В первые часы поездки кажется, будто здесь когда-то было расчищенное поле или пастбище, да вот хозяин как-то с годами обленился — и постепенно все заросло невысоким кустарником, кривоватыми приземистыми акациями, рощицами дерева мопане, всегда сохраняющего удивительную в этой суши яркость сочной листвы. Но на самом деле тут, между грядами невысоких выветренных скал, в точности все так и было всегда, за тысячи лет до первого белого фермера, до первой проволочной изгороди, до нас, до нашего бегства сюда из зимней Москвы, до нашего здоровенного жестяного ящика с окнами и люками в крыше, поставленного на шасси трехосного грузовика, прыгающего по гравию, до разговора, который мы слушаем через раздвижное окошко между нашим пассажирским отсеком и кабиной, где тощий Долфин дразнит толстого Мозеса.
— У нас, у гереро, от наших коров всегда есть молоко, а из молока масло. — Долфин откидывает назад голову, чтобы нам было лучше слышно через окошко за его спиной. — И это не простое молоко, не обыкновенное масло, потому что наши коровы знают, что где пощипать, чего пожевать, чем поживиться. Они такое находят в буше, что молоко потом лечит от всех болезней. И мы от чего хотите можем вылечиться нашим молоком и маслом. Это лучше любого лекарства. А у овамбо на все болезни есть одно дерево мопане. Вы видели листок дерева мопане, мадам? Он похож на бабочку с продолговатыми крылышками.
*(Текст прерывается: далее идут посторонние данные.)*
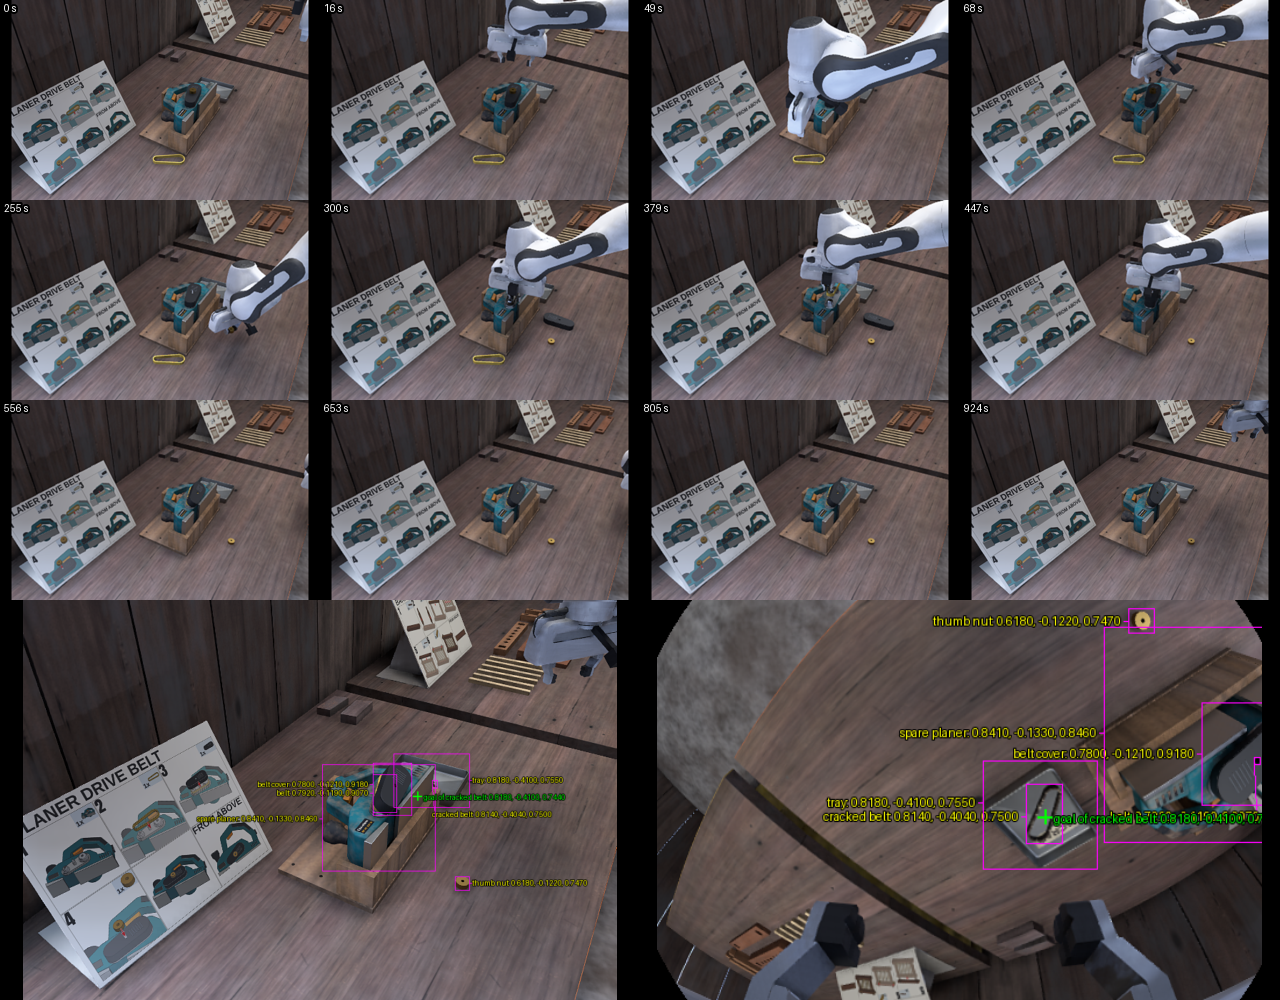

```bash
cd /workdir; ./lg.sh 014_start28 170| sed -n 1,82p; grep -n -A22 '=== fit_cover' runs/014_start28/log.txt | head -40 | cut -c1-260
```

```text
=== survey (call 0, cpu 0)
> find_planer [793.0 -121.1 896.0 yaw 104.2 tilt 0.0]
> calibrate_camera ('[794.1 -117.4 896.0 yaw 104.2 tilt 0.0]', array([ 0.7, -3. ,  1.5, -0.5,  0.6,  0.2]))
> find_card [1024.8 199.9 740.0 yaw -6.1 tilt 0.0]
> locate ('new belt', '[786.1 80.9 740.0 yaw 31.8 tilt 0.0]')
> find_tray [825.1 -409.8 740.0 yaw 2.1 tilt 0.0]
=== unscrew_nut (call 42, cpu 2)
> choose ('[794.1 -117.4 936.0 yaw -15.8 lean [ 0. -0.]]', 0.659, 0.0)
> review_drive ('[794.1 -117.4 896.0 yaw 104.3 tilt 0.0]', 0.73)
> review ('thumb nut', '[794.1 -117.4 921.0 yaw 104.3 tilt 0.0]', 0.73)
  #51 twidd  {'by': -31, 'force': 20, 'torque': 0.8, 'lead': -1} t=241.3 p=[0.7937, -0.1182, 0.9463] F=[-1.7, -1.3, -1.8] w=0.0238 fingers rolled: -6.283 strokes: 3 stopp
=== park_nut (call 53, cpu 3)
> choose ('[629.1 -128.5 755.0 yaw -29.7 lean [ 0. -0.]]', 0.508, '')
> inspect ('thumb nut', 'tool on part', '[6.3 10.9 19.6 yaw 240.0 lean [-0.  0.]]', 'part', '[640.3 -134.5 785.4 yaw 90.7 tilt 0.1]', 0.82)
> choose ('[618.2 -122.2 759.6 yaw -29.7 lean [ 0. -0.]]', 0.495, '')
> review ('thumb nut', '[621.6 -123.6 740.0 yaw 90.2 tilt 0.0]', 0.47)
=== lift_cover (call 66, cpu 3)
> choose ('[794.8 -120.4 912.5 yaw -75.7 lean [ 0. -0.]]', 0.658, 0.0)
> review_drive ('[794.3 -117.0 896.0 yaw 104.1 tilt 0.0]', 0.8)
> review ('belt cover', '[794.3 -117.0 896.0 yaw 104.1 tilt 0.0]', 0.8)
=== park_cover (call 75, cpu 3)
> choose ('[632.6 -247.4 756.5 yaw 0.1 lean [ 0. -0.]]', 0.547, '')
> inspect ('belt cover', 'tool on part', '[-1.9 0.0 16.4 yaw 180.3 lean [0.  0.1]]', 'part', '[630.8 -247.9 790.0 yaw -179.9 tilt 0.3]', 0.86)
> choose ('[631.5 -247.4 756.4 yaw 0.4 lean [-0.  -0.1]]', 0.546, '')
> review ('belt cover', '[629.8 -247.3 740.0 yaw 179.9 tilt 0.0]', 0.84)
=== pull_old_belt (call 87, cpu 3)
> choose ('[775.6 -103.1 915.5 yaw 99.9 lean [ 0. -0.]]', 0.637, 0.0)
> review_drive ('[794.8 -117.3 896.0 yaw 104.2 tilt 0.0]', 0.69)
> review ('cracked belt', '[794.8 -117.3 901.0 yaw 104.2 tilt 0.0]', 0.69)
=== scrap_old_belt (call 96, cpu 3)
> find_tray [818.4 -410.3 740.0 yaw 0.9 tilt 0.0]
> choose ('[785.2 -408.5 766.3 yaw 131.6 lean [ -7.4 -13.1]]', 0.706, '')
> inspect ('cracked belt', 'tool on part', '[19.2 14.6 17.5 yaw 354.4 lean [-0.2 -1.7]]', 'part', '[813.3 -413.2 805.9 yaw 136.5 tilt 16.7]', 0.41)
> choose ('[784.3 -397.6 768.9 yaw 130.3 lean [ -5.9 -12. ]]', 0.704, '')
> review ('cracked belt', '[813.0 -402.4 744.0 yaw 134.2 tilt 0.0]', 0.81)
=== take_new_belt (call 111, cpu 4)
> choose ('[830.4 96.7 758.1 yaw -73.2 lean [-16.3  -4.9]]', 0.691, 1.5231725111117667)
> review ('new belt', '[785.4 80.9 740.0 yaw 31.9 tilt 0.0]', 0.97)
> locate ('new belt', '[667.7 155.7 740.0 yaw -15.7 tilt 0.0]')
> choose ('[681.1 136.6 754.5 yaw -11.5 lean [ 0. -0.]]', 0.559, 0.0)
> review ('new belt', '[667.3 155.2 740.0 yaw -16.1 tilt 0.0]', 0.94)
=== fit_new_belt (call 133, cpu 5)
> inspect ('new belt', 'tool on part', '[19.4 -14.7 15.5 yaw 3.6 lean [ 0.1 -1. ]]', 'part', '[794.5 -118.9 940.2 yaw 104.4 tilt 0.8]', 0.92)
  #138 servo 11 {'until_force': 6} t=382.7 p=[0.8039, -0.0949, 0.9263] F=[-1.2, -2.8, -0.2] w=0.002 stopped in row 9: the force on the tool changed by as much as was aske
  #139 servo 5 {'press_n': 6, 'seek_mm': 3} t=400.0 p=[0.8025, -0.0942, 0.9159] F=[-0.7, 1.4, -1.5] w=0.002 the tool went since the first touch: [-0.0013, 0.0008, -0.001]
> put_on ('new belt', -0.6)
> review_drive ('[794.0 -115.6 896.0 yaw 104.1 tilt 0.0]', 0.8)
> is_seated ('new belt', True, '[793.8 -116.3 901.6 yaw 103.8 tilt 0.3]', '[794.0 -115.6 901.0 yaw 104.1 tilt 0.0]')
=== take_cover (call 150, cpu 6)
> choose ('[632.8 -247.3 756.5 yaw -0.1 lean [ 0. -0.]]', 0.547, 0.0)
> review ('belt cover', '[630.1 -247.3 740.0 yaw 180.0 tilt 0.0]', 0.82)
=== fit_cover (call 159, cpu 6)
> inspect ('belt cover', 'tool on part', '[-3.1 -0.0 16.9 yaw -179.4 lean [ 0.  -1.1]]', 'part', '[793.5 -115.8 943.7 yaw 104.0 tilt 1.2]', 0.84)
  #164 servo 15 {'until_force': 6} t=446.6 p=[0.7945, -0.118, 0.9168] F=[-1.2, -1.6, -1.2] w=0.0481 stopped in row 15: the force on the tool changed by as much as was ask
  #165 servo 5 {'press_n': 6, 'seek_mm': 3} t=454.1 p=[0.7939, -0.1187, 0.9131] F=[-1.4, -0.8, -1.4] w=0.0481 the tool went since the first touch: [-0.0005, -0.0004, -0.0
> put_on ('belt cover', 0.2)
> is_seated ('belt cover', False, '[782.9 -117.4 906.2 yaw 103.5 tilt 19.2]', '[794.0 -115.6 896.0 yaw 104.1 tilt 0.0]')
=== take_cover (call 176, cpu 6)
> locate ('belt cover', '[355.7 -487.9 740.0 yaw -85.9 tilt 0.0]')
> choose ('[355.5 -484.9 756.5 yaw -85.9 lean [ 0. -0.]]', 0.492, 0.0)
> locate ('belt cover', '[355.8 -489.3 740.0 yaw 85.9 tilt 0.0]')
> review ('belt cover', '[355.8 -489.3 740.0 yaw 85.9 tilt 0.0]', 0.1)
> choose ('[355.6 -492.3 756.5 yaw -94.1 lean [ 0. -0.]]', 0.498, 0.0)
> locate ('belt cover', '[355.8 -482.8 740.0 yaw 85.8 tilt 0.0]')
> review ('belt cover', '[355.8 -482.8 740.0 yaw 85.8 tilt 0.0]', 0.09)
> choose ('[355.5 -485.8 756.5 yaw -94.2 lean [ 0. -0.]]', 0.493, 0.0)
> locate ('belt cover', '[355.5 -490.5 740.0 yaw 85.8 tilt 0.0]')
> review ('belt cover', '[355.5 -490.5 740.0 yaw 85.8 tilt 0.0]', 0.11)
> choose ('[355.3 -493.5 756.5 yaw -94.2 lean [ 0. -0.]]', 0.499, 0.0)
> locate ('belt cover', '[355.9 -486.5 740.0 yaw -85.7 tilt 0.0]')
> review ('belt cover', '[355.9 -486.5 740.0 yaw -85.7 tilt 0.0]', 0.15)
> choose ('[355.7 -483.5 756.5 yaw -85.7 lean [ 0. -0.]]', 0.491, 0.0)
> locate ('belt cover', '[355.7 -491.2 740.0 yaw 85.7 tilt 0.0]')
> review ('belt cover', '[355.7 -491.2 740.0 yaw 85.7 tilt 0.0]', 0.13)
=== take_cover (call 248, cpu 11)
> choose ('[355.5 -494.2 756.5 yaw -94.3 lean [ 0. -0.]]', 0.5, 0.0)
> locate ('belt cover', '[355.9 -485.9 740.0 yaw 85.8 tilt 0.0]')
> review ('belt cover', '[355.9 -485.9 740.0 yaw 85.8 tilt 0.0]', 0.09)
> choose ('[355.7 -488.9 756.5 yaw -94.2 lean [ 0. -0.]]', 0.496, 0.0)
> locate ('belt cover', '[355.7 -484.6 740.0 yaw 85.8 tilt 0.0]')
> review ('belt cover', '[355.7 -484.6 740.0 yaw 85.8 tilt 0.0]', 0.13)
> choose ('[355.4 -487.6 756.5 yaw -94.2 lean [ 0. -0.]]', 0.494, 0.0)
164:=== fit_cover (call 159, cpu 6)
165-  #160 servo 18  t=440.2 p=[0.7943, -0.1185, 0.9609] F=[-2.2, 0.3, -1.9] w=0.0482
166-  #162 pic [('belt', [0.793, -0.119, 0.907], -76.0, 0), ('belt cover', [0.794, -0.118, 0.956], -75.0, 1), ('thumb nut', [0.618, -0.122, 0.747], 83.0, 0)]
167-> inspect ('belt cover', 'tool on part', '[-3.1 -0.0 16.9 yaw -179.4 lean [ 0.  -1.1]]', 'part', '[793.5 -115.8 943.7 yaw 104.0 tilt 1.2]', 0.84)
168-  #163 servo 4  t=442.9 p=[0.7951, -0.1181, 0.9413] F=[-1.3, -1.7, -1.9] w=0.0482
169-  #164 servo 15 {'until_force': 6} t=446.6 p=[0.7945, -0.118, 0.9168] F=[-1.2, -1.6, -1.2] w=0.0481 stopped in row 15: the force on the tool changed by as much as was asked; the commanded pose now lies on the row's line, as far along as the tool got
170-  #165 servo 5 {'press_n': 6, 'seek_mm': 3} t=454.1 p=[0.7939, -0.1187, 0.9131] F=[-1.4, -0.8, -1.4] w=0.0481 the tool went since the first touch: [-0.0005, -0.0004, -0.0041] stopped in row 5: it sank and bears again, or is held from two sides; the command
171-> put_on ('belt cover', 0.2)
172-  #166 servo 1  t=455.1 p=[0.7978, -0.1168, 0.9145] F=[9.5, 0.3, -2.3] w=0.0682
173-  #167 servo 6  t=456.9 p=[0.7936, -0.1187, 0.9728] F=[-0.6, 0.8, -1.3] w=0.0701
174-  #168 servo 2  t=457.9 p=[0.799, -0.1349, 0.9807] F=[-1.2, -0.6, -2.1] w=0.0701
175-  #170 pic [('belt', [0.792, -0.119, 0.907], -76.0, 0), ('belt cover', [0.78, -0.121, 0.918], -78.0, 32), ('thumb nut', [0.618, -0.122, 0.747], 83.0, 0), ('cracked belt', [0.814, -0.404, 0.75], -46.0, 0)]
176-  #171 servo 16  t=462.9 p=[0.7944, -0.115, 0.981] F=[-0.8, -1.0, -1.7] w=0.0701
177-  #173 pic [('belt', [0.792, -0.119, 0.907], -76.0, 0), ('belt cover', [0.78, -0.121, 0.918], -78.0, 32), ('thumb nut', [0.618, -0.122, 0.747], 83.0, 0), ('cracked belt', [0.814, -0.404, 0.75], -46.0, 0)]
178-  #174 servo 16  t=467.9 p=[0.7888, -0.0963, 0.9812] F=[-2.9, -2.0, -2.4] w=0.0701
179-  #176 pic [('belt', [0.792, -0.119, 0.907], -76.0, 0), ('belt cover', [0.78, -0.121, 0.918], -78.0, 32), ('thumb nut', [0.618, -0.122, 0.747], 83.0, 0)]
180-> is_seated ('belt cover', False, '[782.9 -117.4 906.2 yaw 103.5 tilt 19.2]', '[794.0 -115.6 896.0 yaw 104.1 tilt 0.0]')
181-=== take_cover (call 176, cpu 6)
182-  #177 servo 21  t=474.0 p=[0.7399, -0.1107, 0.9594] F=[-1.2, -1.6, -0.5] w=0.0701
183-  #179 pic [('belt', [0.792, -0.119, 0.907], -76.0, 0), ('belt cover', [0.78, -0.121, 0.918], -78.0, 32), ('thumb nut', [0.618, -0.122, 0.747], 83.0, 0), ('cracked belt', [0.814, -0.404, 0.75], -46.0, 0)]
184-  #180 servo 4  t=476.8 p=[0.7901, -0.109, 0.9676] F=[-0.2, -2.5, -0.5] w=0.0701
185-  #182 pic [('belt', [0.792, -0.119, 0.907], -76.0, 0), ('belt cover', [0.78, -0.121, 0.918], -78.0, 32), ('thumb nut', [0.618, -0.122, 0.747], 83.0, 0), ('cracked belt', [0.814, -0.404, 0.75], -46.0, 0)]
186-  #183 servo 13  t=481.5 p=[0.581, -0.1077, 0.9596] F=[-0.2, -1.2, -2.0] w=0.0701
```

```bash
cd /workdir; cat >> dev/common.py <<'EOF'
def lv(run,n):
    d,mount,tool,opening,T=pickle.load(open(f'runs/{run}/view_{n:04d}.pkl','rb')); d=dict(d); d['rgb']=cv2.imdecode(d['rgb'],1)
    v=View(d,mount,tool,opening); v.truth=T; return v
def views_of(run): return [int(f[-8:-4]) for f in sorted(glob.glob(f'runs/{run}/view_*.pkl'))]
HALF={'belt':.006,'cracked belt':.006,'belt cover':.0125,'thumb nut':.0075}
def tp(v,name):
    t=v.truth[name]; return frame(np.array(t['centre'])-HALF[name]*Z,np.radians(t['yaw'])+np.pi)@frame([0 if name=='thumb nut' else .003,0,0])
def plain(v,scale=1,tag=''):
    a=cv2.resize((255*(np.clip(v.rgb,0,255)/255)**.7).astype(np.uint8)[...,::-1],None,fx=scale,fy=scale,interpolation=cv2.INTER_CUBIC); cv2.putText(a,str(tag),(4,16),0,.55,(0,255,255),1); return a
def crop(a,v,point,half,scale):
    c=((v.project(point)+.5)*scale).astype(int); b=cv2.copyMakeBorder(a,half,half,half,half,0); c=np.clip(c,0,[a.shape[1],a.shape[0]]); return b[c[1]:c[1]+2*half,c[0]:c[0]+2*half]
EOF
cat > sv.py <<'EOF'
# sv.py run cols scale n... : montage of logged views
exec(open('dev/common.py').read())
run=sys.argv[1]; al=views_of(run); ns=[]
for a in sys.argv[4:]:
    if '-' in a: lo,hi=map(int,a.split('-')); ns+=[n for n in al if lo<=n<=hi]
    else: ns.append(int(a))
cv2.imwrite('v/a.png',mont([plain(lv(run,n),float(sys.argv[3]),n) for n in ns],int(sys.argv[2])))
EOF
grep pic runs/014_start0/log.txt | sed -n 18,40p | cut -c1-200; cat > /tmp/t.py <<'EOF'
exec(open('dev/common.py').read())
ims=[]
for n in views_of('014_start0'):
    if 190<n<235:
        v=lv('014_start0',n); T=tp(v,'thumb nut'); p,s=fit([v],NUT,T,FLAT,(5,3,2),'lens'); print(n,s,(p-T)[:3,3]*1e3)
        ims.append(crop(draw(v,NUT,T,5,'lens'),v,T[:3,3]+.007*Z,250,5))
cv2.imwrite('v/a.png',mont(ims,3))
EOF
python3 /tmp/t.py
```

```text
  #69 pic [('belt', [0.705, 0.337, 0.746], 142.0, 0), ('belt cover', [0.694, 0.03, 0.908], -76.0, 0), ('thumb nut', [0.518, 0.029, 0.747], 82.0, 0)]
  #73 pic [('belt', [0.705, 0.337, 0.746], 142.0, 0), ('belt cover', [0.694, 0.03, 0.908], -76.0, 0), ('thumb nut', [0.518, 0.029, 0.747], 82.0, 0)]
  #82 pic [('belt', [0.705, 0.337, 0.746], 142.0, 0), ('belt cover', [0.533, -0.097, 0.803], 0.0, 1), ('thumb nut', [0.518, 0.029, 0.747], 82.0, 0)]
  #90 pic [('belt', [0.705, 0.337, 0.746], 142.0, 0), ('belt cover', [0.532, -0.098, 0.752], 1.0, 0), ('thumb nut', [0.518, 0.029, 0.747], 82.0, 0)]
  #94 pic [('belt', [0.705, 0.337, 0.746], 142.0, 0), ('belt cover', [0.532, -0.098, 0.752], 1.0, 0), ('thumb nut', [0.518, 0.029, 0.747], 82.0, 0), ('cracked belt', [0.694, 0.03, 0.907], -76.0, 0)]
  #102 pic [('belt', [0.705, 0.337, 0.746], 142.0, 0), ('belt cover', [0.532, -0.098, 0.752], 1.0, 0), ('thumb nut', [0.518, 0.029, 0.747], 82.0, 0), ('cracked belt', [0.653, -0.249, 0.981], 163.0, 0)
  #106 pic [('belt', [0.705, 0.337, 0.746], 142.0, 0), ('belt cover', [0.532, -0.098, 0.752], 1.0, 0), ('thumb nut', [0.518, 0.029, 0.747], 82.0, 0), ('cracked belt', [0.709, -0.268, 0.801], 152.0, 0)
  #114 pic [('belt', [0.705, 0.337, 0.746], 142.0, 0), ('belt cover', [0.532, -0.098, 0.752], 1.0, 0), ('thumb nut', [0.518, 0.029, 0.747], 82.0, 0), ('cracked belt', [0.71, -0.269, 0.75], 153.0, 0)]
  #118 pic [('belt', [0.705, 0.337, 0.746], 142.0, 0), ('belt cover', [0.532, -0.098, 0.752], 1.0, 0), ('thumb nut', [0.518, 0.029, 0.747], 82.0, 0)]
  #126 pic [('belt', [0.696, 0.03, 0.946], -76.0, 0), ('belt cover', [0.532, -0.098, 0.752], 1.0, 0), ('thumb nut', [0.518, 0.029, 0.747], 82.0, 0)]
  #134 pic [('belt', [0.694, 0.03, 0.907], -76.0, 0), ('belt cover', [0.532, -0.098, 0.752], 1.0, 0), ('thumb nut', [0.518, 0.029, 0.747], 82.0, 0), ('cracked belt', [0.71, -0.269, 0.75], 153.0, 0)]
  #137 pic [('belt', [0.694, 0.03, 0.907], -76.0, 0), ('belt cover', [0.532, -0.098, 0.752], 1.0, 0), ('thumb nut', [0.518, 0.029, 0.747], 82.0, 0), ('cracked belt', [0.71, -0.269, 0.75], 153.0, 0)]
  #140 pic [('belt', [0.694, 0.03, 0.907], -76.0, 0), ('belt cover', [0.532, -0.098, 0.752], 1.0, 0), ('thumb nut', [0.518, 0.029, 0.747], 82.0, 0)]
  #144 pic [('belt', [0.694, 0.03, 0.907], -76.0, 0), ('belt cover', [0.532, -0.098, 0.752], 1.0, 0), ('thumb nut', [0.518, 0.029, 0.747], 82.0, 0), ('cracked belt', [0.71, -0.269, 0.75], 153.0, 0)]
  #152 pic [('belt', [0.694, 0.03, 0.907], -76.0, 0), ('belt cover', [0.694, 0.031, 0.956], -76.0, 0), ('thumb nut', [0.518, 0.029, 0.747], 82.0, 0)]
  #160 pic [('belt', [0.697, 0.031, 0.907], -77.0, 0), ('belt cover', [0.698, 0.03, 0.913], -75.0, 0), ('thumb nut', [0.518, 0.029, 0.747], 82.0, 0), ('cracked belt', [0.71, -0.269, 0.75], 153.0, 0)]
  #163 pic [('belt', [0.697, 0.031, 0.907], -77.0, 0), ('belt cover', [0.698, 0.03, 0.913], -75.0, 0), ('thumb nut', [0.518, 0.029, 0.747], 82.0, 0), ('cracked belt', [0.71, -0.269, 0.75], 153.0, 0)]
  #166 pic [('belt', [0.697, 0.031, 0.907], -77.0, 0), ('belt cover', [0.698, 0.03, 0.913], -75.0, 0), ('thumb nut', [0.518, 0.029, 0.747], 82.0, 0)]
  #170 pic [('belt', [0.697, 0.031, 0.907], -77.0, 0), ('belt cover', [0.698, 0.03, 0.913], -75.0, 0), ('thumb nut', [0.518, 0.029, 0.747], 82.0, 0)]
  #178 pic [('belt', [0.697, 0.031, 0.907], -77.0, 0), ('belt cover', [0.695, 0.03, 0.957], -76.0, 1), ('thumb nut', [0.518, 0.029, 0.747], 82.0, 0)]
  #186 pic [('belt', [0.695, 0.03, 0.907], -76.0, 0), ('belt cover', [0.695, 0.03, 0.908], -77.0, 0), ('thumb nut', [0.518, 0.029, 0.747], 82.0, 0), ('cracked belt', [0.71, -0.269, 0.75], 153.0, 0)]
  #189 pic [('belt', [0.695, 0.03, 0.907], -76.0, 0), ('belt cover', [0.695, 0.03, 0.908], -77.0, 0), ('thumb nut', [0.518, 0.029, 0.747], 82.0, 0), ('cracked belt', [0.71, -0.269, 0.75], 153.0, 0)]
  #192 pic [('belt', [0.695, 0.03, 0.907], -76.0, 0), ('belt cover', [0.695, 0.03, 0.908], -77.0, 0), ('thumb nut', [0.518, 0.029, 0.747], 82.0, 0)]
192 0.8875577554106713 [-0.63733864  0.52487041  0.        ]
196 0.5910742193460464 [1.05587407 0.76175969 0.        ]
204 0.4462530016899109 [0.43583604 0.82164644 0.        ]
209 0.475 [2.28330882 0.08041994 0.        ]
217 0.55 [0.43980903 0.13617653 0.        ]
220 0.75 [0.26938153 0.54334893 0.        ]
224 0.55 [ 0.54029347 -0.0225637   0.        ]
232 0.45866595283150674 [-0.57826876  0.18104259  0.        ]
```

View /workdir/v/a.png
И вот люди овамбо отрывают правое крылышко, скатывают в шарик, глотают и говорят, что оно лечит от поноса. А левое крылышко — от запора. Правда, Мозес? От насморка — кора мопане. А если болят зубы — надо отломать веточку мопане и пожевать. Мозес, ты жуешь по утрам веточку мопане?
Мозес сопит, вертит головой, а потом начинает с преувеличенным интересом вглядываться в большую вывеску на сетчатом заборе у обочины, приближающуюся к нам справа. Всем своим видом он демонстрирует, что эти долфиновские издевательства его совершенно не трогают. Он вчитывается в черные и красные буквы на большом желтоватом плакате: “Здесь настоящий фермерский билтонг. Свежий! Острый!”. Наконец он оборачивается к Долфину и открывает рот, чтобы что-то сказать.
— Да я знаю, Мозес, — опережает его Долфин. — Я и сам знаю, что тут. Я и вез сюда с самого начала. Вот туда, куда ты хотел сворачивать и про что ты говорил мадам всякую ерунду, — это была не та ферма. И там совсем не стоящий билтонг. Я там никогда не покупаю. А тут — другое дело. Совсем другое дело. Поэтому я сразу знал, что заехать надо сюда. Потому что мы, гереро, я же говорил вам, мадам, понимаем в коровах, в мясе и в билтонге. А овамбо ничего, кроме микстуры из листьев мопане, нельзя доверять.
Мы сворачиваем в узкую колею в буше справа и, попетляв чуть-чуть среди густых кустов и акаций, оказываемся на засыпанной гравием площадке перед навесом. Под высокой двускатной крышей укреплена решетка, а с нее свисают тысячи завернутых в тонкую пленку упаковок билтонга разных оттенков — от светло-серого с легкими розовыми прожилками — через множество красных, бордовых, медных, каштановых, коричневых тонов — до совершенно черного.
Выходит хозяин — вежливый немецкий фермер в бежевом комбинезоне — и вступает с Долфином в переговоры.
Связки и гирлянды разносортной вяленой жеванины висят тут не кое-как: они аккуратно размечены по ароматам, по жесткости выдержки, а еще — по происхождению мяса. В последнее время здесь все больше экспериментов с дичью — мясом зебры, орикса, куду и прочих обитателей саванны. Продавец подробно расспрашивает Долфина о наших предпочтениях, потом деловито, сосредоточенно ощупывает десяток разных связок, надавливает пальцем тут и там, отрезает в паре мест тонкие ломтики на пробу — и, наконец, выдергивает несколько экземпляров, которые предназначены именно нам.
Пока Долфин торгуется и изображает из себя знатока, Мозес в сторонке устраивает нам небольшую лекцию о том, как и из чего получается правильный билтонг.